The largest Chinese ICT investor in Rwanda, Star Media Communication Network Technologies, has established a pay-TV system, and further expects to invest $20 million in a television station and an Internet service provider.

In Tanzania, according to a study by H. Moshi submitted to the African Economic Research Consortium, by the end of 2007 there were more than 140 Chinese companies registered with the Tanzania Investment Centre (TIC) and the Business Registration and Licensing Agency.

Among them, 13 are in construction with an investment of $12.4 million; 11 in manufacturing with an investment of $54.12 million; three are in agriculture with an investment of $49.33 million; two in solid minerals and telecommunications each — investment of $11 million; and one in shipping — an investment of $5 million.

The official figures released by TIC indicate that on aggregate the Chinese share of FDI to Tanzania stood at 2.4 per cent of total FDI flow into Tanzania between 1990 and 2006.
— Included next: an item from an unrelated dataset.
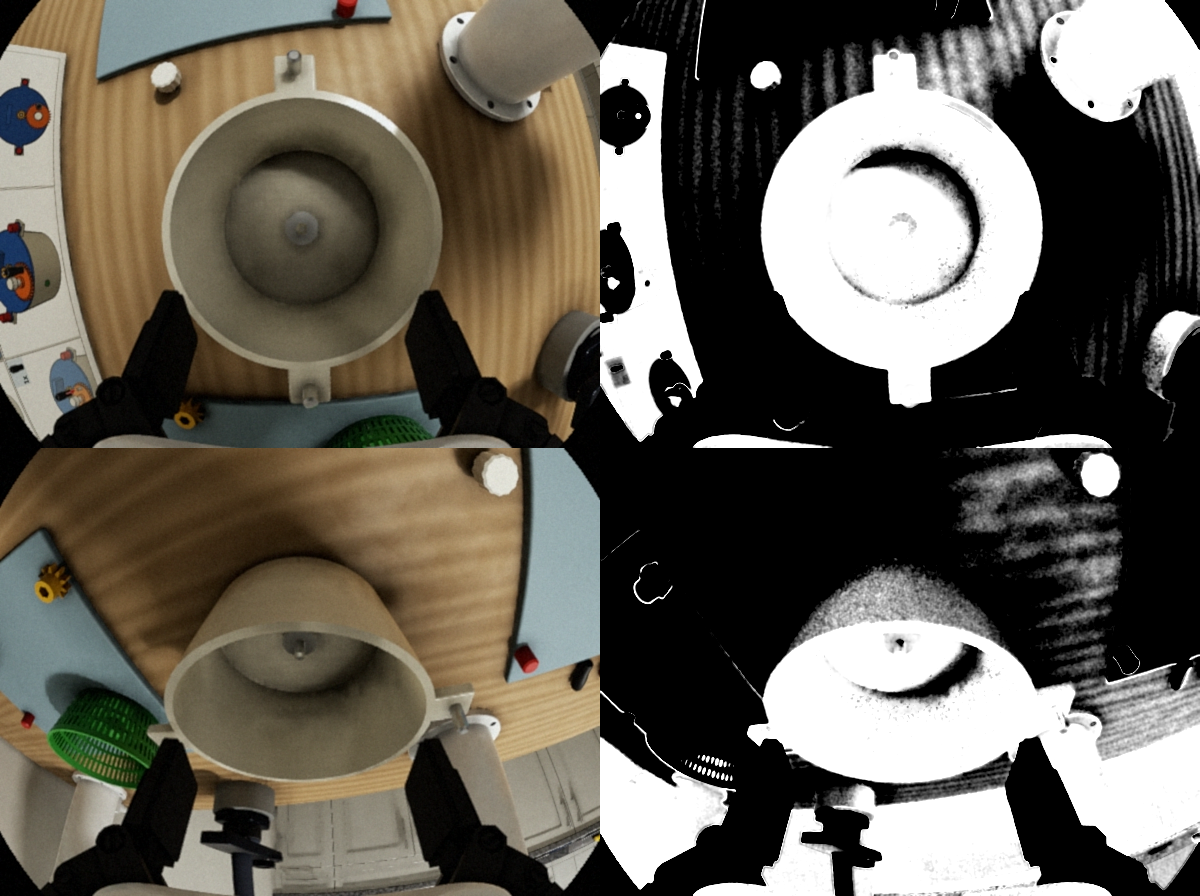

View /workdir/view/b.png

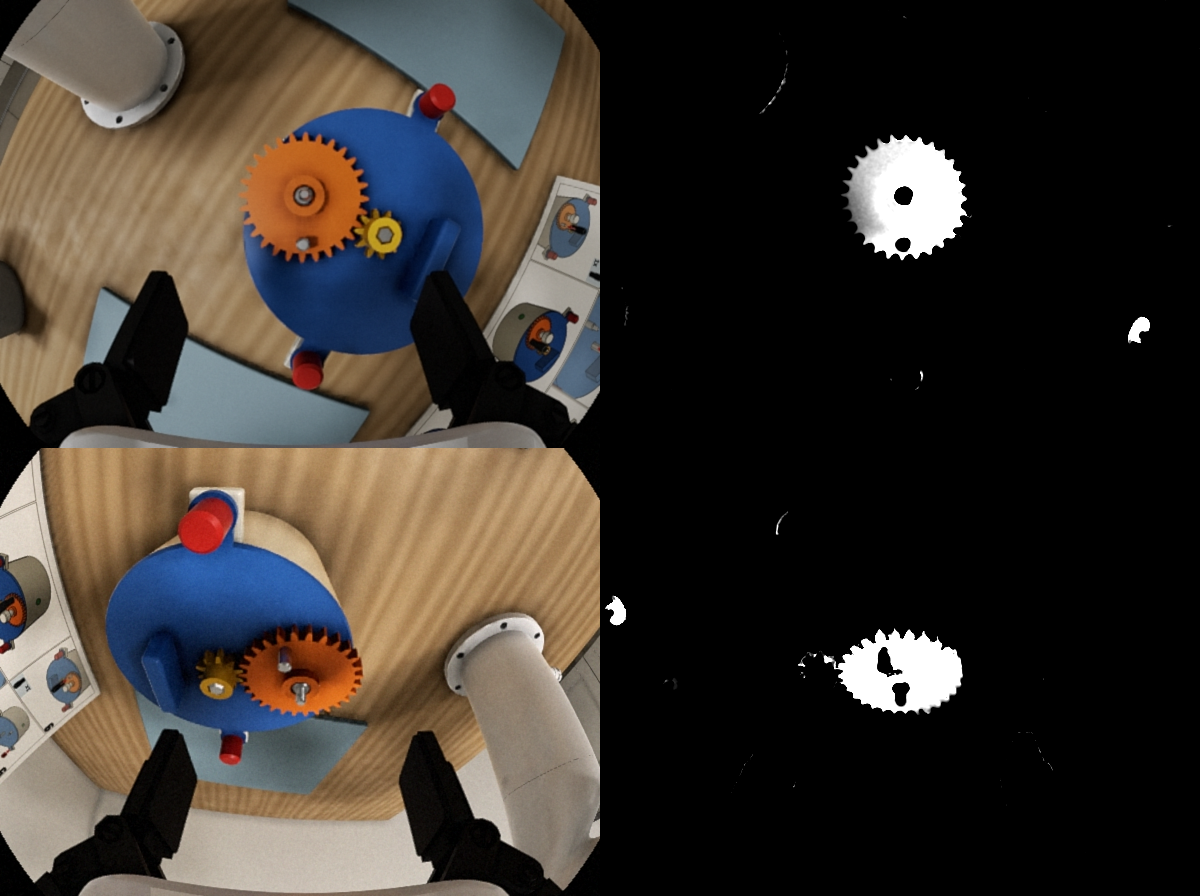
The manufacturing sector received the lion’s share of Chinese FDI, during the period, followed by agriculture and natural resources. The dominance of Chinese FDI is in agro-based manufacturing, and in the agricultural sector.

A recent project financed by Chinese assistance is the construction of the 60,000-seaterTanzania National Stadium in 2004, constructed at a cost of $43.5 million, with 53 per cent of the cost financed by the government of Tanzania and 47 per cent ($20.5 million) financed through a soft loan from China.

In Uganda, according to the Uganda Investment Authority, Chinese investment constitutes about 26 per cent of the overall foreign direct investment in Uganda. The number of Chinese investors is growing, with 118 companies registered by 2008.

Over 200 Chinese firms are currently involved in various activities in Uganda including agro-processing, manufacturing, energy, tourism, mineral exploration and construction.

The manufacturing sector leads in Chinese FDI (63.48 per cent), followed by electricity, gas and water (12.84 per cent), with lowest investment being in social and personal services (0.13 per cent).

With respect to infrastructure, the Chinese government has stepped up China-Uganda co-operation in transportation, telecommunications, water conservancy and electricity.

China’s engagement in East Africa is expected to continue to grow, and this shift of the development landscape in the region toward the East will undoubtedly continue to cause jitters in American circles, as US interests are increasingly threatened.

Conceivably, this could, at least in Kenya, lead to a greater US insistence on “reforms.” Mr Ranneberger writes that “advancing implementation of the reform agenda is the central objective of US policy in Kenya.

Achieving this is key to ensure the future democratic stability and prosperity of Kenya, a strategically important partner of the United States.”